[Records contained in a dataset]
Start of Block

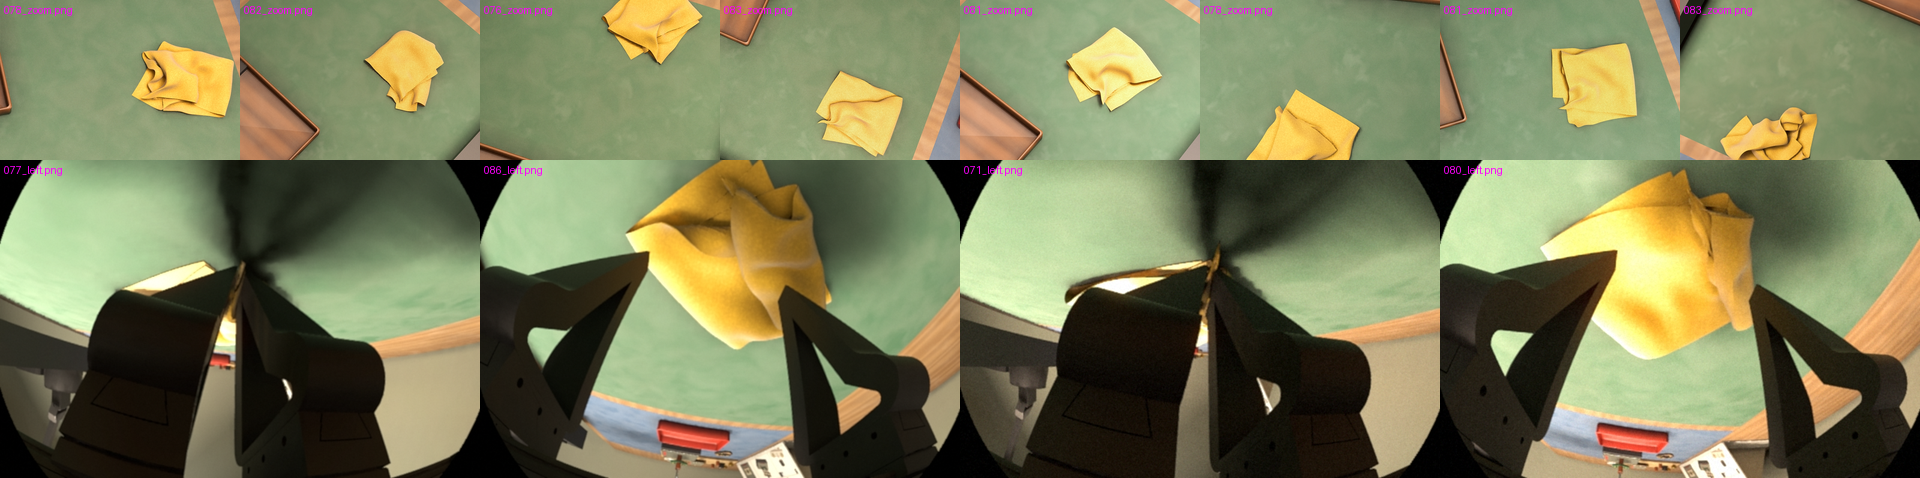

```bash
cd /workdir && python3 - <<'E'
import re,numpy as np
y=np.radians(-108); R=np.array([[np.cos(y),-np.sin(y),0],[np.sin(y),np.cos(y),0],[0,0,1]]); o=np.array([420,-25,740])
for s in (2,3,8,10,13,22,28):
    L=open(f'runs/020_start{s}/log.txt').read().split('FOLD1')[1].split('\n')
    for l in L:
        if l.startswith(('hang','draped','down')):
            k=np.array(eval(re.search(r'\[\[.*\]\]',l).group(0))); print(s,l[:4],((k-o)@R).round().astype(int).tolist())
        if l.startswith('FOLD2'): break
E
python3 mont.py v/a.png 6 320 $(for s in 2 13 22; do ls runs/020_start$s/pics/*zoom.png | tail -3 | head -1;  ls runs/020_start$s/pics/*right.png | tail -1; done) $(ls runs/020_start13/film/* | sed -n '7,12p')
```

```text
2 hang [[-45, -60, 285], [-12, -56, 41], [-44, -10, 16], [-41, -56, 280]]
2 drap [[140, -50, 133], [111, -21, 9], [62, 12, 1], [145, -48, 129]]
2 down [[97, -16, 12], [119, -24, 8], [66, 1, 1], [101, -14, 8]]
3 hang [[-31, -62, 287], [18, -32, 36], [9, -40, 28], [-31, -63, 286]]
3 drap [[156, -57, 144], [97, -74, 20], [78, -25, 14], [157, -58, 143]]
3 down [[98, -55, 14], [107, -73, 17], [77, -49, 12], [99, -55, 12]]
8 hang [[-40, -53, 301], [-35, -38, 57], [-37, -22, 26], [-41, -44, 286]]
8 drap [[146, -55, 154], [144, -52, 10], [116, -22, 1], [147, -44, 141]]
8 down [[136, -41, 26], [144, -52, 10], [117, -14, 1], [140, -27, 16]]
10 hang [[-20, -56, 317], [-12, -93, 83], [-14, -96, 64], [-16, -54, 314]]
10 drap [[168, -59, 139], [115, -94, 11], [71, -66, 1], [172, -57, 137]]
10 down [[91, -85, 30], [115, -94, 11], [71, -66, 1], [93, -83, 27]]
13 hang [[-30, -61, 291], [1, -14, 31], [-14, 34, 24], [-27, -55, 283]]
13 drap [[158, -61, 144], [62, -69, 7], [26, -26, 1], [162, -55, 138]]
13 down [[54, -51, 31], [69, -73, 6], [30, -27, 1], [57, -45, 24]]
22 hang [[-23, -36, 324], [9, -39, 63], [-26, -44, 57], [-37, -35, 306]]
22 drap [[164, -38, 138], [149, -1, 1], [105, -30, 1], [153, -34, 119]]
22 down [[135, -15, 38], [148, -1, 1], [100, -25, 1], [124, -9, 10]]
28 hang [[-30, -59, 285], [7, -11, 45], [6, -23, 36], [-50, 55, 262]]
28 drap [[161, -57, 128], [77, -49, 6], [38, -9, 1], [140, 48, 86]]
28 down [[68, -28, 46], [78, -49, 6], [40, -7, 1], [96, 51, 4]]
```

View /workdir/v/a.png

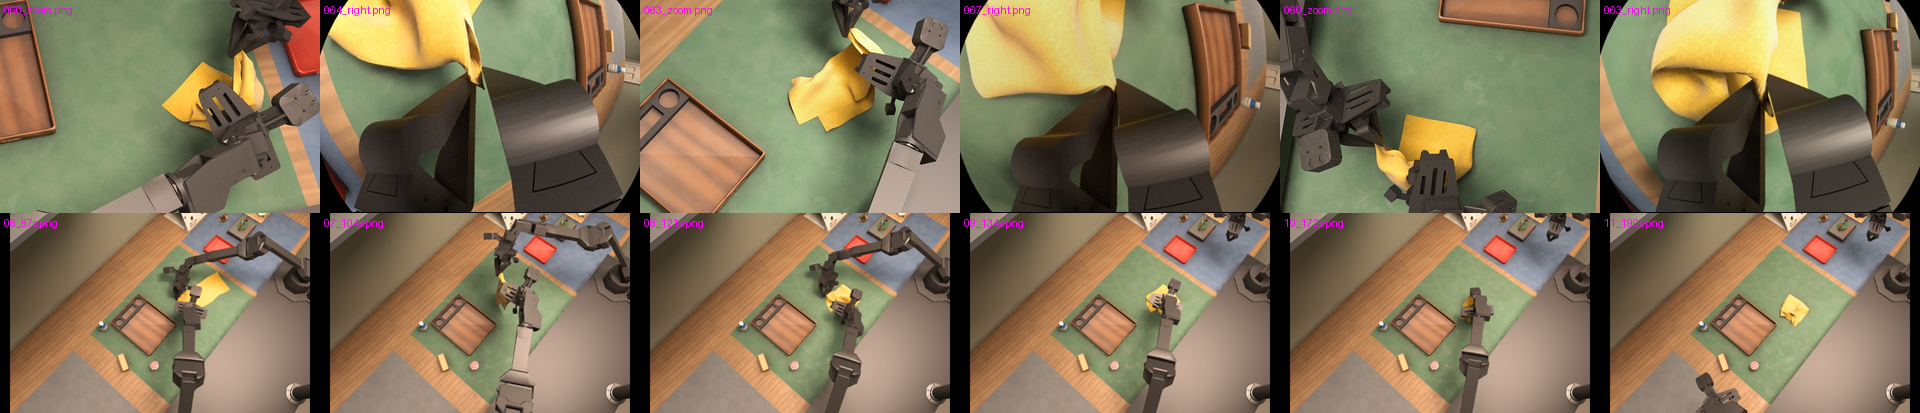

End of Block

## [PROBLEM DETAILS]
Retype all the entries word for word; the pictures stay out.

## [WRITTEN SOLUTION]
```bash
cd /workdir && python3 - <<'E'
import re,numpy as np
y=np.radians(-108); R=np.array([[np.cos(y),-np.sin(y),0],[np.sin(y),np.cos(y),0],[0,0,1]]); o=np.array([420,-25,740])
for s in (2,3,8,10,13,22,28):
    L=open(f'runs/020_start{s}/log.txt').read().split('FOLD1')[1].split('\n')
    for l in L:
        if l.startswith(('hang','draped','down')):
            k=np.array(eval(re.search(r'\[\[.*\]\]',l).group(0))); print(s,l[:4],((k-o)@R).round().astype(int).tolist())
        if l.startswith('FOLD2'): break
E
python3 mont.py v/a.png 6 320 $(for s in 2 13 22; do ls runs/020_start$s/pics/*zoom.png | tail -3 | head -1;  ls runs/020_start$s/pics/*right.png | tail -1; done) $(ls runs/020_start13/film/* | sed -n '7,12p')
```

```text
2 hang [[-45, -60, 285], [-12, -56, 41], [-44, -10, 16], [-41, -56, 280]]
2 drap [[140, -50, 133], [111, -21, 9], [62, 12, 1], [145, -48, 129]]
2 down [[97, -16, 12], [119, -24, 8], [66, 1, 1], [101, -14, 8]]
3 hang [[-31, -62, 287], [18, -32, 36], [9, -40, 28], [-31, -63, 286]]
3 drap [[156, -57, 144], [97, -74, 20], [78, -25, 14], [157, -58, 143]]
3 down [[98, -55, 14], [107, -73, 17], [77, -49, 12], [99, -55, 12]]
8 hang [[-40, -53, 301], [-35, -38, 57], [-37, -22, 26], [-41, -44, 286]]
8 drap [[146, -55, 154], [144, -52, 10], [116, -22, 1], [147, -44, 141]]
8 down [[136, -41, 26], [144, -52, 10], [117, -14, 1], [140, -27, 16]]
10 hang [[-20, -56, 317], [-12, -93, 83], [-14, -96, 64], [-16, -54, 314]]
10 drap [[168, -59, 139], [115, -94, 11], [71, -66, 1], [172, -57, 137]]
10 down [[91, -85, 30], [115, -94, 11], [71, -66, 1], [93, -83, 27]]
13 hang [[-30, -61, 291], [1, -14, 31], [-14, 34, 24], [-27, -55, 283]]
13 drap [[158, -61, 144], [62, -69, 7], [26, -26, 1], [162, -55, 138]]
13 down [[54, -51, 31], [69, -73, 6], [30, -27, 1], [57, -45, 24]]
22 hang [[-23, -36, 324], [9, -39, 63], [-26, -44, 57], [-37, -35, 306]]
22 drap [[164, -38, 138], [149, -1, 1], [105, -30, 1], [153, -34, 119]]
22 down [[135, -15, 38], [148, -1, 1], [100, -25, 1], [124, -9, 10]]
28 hang [[-30, -59, 285], [7, -11, 45], [6, -23, 36], [-50, 55, 262]]
28 drap [[161, -57, 128], [77, -49, 6], [38, -9, 1], [140, 48, 86]]
28 down [[68, -28, 46], [78, -49, 6], [40, -7, 1], [96, 51, 4]]
```

View /workdir/v/a.png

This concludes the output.